Rob McKenna, Washington’s Republican Attorney General, is urging reform of the State’s negligence laws. McKenna highlights an injustice under Washington’s current system of “joint and several liability,” a legal concept with which contractors are very familiar. Under the present system, a jury can find a party 1% at fault, but still find that party responsible for the entire judgment. Thus, when general contractors—those responsible for the safety of the entire project—are sued by employees of subcontractors for personal injuries, they can end up paying for 100% of the injured employee’s damages and yet only be 1% at fault. The employer subcontractors are immune from liability under the State’s Worker’s Compensation provision. Therefore, at trial, the general contractor is the only party defending the lawsuit. In contrast, the subcontractor employer, since it is immune from liability, is the “empty chair” in the courtroom, allowing the law to saddle the general contractor with the entire judgment.
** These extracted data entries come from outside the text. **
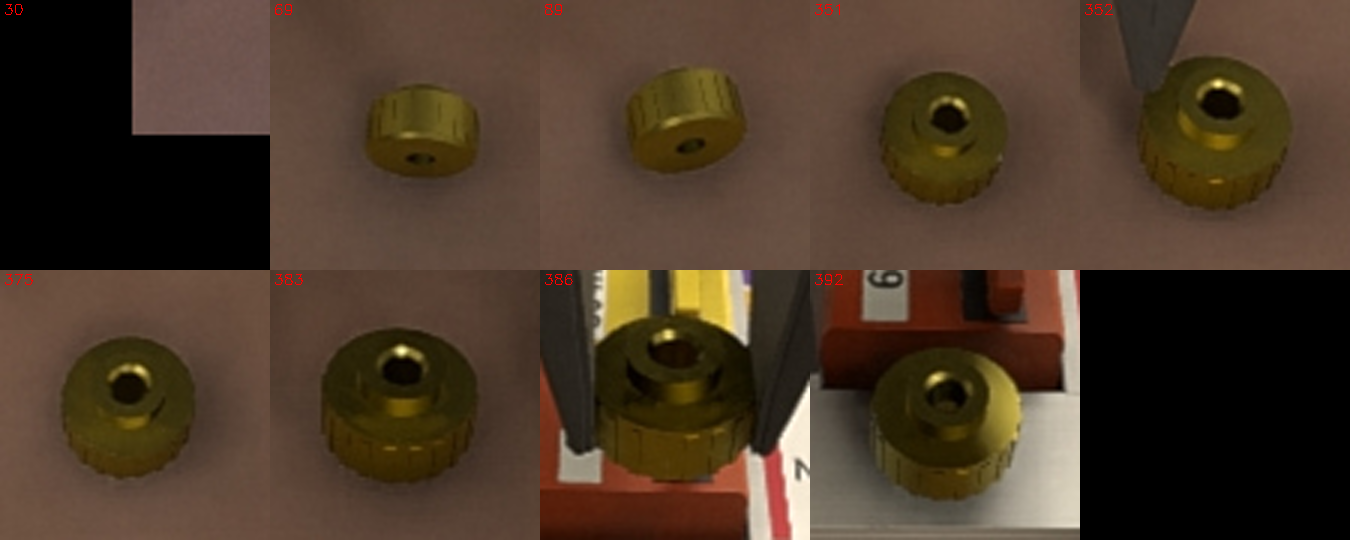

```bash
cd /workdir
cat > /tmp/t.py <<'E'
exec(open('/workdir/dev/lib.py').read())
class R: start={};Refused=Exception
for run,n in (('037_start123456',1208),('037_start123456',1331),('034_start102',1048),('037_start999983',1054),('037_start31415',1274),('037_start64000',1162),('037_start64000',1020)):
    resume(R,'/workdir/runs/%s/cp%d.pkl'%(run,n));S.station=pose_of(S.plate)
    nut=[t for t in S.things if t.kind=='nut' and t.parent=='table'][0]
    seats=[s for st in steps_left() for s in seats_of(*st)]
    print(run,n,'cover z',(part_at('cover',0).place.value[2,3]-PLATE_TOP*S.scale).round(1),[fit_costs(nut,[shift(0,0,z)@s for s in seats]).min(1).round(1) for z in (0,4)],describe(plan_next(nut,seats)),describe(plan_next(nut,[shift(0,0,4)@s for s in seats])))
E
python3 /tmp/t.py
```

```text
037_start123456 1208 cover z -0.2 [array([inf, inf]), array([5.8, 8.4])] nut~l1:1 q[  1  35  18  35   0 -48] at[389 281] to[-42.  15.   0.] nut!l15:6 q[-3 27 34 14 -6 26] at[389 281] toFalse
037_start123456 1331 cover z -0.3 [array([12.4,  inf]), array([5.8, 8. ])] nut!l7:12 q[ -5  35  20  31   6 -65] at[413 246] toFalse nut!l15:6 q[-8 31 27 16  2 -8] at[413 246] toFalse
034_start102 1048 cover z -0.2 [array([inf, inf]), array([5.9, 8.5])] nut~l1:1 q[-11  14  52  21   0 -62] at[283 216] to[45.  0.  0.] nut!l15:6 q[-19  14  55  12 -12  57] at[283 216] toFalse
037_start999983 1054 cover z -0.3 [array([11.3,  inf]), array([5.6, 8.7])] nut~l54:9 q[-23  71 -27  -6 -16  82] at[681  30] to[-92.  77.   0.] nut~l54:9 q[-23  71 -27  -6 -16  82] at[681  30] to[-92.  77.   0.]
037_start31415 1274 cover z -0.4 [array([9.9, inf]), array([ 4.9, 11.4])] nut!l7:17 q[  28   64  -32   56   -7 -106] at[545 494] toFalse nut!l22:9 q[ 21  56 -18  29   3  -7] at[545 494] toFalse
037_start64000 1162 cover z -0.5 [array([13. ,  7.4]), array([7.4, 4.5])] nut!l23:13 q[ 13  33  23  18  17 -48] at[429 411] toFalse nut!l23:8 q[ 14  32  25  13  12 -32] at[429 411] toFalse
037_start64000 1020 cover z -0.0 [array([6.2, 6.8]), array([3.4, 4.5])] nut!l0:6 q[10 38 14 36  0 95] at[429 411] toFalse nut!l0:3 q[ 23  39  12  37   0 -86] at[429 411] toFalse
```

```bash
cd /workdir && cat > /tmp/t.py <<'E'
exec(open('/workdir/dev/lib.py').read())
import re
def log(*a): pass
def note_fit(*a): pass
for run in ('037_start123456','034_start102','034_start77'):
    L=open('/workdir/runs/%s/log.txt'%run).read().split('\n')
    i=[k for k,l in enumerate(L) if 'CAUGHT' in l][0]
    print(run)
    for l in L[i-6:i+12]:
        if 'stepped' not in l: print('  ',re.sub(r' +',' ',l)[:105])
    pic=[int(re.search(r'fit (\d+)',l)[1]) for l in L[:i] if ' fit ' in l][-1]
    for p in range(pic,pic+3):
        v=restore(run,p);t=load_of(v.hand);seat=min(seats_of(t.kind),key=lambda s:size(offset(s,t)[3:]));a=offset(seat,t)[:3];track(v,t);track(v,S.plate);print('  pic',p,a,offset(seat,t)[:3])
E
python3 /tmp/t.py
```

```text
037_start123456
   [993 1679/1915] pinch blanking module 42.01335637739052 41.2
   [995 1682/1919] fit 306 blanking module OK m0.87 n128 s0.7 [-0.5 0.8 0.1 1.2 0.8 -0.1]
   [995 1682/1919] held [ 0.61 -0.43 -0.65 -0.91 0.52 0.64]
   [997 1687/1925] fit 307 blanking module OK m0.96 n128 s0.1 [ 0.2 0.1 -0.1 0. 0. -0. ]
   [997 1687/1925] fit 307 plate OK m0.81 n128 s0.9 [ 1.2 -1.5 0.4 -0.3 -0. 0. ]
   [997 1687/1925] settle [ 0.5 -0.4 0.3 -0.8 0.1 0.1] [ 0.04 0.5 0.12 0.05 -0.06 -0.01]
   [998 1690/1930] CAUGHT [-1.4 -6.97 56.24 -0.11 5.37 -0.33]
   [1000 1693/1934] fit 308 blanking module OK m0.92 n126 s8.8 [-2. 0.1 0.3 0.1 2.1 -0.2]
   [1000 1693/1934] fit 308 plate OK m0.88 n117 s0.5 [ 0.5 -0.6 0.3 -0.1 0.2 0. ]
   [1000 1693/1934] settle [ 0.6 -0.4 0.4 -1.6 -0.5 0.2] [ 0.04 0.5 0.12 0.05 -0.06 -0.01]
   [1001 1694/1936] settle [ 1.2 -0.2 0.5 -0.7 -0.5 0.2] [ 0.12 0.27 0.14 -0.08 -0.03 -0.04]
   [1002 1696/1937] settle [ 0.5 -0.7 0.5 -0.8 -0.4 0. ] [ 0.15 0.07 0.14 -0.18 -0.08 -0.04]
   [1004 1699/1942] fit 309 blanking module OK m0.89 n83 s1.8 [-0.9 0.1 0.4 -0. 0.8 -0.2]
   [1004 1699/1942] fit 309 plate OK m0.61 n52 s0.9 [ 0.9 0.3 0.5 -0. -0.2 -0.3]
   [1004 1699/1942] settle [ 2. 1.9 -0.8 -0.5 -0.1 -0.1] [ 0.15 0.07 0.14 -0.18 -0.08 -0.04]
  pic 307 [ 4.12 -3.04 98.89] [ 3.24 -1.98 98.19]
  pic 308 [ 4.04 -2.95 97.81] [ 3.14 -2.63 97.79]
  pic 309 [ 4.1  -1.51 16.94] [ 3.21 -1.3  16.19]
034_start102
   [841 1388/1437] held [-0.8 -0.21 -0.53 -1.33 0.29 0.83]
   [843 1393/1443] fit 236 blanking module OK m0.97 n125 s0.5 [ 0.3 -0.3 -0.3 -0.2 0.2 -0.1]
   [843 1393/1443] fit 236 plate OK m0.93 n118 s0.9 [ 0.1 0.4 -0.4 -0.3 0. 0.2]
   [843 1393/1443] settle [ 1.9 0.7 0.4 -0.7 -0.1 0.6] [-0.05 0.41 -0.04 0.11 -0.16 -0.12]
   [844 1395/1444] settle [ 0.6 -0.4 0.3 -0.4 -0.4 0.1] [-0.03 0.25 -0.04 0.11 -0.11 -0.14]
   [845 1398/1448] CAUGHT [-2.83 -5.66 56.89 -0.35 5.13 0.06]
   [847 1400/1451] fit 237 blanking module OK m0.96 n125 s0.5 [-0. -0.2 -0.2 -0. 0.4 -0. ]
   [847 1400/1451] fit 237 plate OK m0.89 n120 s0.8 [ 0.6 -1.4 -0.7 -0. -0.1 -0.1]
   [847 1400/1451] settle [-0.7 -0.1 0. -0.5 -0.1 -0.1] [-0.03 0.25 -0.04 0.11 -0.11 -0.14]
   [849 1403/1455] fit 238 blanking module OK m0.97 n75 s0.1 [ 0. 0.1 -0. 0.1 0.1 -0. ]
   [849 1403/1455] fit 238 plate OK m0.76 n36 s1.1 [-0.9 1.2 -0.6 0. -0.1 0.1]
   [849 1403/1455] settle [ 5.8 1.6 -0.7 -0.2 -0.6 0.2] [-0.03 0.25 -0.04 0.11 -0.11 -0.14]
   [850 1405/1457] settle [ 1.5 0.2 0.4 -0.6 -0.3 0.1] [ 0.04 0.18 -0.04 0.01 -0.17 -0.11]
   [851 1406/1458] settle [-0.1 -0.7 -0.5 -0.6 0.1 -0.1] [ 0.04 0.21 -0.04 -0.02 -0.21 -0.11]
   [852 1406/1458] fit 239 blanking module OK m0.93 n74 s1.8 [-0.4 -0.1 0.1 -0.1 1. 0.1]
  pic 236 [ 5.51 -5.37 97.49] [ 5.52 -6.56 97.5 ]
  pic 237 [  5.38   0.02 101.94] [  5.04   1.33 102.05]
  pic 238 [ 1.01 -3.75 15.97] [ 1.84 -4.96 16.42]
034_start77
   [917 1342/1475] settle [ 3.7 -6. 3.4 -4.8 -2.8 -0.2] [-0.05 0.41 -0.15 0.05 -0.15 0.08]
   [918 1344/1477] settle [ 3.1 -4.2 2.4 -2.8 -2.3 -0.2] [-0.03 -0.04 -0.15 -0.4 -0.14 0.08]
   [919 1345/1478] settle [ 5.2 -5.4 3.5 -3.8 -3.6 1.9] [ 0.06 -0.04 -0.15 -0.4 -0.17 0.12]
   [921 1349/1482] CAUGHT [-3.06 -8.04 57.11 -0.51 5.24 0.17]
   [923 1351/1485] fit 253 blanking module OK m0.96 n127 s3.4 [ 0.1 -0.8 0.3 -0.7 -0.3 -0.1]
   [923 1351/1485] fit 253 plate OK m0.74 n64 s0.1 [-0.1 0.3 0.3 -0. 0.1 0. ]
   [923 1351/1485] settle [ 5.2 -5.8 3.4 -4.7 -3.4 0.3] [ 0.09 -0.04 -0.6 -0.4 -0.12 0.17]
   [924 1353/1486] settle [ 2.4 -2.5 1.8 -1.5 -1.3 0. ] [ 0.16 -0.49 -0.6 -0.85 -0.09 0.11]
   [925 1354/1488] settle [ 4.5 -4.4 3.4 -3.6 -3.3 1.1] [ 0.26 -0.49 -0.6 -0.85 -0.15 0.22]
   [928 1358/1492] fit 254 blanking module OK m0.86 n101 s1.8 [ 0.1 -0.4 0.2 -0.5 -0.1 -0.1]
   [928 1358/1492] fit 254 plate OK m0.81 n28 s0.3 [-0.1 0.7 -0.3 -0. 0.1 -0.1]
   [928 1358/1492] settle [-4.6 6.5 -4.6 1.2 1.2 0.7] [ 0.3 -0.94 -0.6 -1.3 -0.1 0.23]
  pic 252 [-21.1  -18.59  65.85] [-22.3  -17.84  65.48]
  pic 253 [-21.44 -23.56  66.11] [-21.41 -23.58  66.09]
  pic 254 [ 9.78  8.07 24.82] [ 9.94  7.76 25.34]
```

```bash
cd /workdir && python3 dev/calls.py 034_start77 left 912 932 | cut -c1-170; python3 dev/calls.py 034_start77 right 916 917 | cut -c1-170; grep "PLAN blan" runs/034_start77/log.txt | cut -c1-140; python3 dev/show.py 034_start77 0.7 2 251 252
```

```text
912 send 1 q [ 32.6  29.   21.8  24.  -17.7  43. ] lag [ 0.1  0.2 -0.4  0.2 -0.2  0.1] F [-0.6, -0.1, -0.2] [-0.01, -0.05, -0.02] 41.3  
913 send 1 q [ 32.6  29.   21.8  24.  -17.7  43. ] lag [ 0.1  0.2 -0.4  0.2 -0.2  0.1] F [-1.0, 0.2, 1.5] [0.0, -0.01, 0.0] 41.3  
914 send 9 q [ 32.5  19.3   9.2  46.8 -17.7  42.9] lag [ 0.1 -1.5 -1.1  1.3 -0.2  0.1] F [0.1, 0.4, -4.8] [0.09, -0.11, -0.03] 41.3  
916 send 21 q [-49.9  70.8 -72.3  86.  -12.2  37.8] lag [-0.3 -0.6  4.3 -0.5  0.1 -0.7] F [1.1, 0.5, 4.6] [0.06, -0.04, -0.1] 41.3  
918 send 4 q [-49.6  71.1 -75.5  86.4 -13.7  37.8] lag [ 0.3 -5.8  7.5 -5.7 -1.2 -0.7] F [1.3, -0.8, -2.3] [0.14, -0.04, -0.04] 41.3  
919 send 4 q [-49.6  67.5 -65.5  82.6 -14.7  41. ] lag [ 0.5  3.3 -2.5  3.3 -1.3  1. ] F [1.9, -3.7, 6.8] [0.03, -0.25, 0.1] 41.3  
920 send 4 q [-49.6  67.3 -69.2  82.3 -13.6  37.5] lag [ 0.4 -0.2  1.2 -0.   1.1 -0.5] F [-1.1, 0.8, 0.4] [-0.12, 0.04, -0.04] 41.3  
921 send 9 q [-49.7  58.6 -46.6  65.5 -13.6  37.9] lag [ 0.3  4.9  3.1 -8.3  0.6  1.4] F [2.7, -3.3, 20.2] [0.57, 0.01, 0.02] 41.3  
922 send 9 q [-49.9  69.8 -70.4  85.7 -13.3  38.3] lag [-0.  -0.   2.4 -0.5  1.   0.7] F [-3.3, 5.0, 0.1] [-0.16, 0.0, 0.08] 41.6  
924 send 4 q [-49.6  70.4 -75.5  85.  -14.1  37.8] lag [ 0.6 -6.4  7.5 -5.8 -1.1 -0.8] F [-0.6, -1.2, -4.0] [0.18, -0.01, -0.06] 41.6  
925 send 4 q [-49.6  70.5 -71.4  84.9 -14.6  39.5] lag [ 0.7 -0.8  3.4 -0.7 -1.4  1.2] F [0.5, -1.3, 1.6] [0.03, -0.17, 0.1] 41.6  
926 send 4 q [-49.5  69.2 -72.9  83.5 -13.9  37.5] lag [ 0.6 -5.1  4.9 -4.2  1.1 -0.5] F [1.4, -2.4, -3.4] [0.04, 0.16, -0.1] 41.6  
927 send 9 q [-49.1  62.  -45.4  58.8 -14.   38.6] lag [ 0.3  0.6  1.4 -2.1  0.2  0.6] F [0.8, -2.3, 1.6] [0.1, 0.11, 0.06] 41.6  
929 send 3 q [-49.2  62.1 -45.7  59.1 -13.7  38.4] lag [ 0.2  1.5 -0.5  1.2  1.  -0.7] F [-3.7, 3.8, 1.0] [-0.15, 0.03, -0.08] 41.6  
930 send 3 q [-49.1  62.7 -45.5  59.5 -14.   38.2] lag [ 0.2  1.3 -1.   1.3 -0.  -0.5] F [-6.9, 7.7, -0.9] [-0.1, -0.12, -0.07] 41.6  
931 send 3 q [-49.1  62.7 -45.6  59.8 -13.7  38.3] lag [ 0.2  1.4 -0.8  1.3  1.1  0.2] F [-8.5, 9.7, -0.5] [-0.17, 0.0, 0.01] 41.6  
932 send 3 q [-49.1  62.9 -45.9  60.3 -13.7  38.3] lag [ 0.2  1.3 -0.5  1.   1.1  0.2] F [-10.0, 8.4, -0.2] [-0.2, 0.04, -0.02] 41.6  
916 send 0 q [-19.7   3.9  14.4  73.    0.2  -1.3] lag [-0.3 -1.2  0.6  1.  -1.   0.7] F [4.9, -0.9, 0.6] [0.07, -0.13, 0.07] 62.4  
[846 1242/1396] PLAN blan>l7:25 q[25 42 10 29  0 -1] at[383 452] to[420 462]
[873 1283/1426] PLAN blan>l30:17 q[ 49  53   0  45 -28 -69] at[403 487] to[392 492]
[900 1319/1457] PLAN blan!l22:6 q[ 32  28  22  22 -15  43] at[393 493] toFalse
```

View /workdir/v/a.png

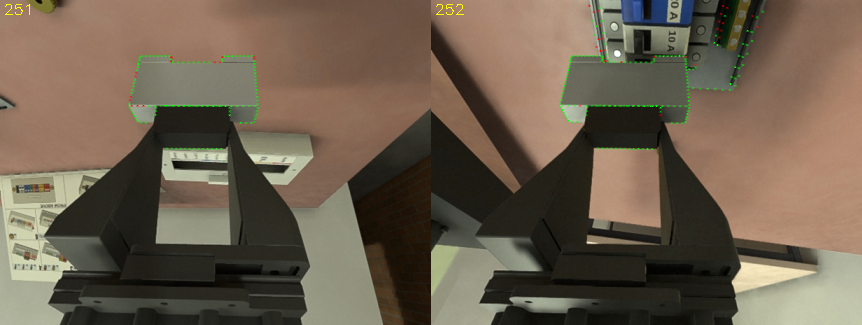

Joint and several liability allows the jury to award 100% of the damages against the general contractor, even if the general contractor is only slightly at fault for the employee’s injury. Thus, the general contractor, unless it has protected itself contractually through indemnity provisions in its subcontract, can end up paying for an injury for which it only had minor fault. This concept translates into millions of dollars in costs for the state of Washington, which often has the “deepest pockets” to go after in a lawsuit. McKenna terms this “an open invitation to sue the state for taxpayer money”—most contractors would agree with this characterization.
According to the Attorney General, Washington is over-exposed to lawsuits compared to other states, which is costing state taxpayers a tremendous amount of money. In comparison, Arizona and Massachusetts, states with similar populations to Washington, only paid out $8.5 and $13 million in judgments last year respectively, while Washington paid out $53 million plus $19 million more in defense costs.
Some opponents are calling these reforms an attempt by Washington to duck its responsibility for misdeeds. In response, McKenna urges that when state action causes a citizen harm, the state should be held responsible for its share of the liability, but its responsibility should be limited to only its share of the fault—not 100% of the damages when it is only 1% at fault. Reform of this nature would not only save Washington taxpayers money, but it could also decrease insurance premiums for construction contractors.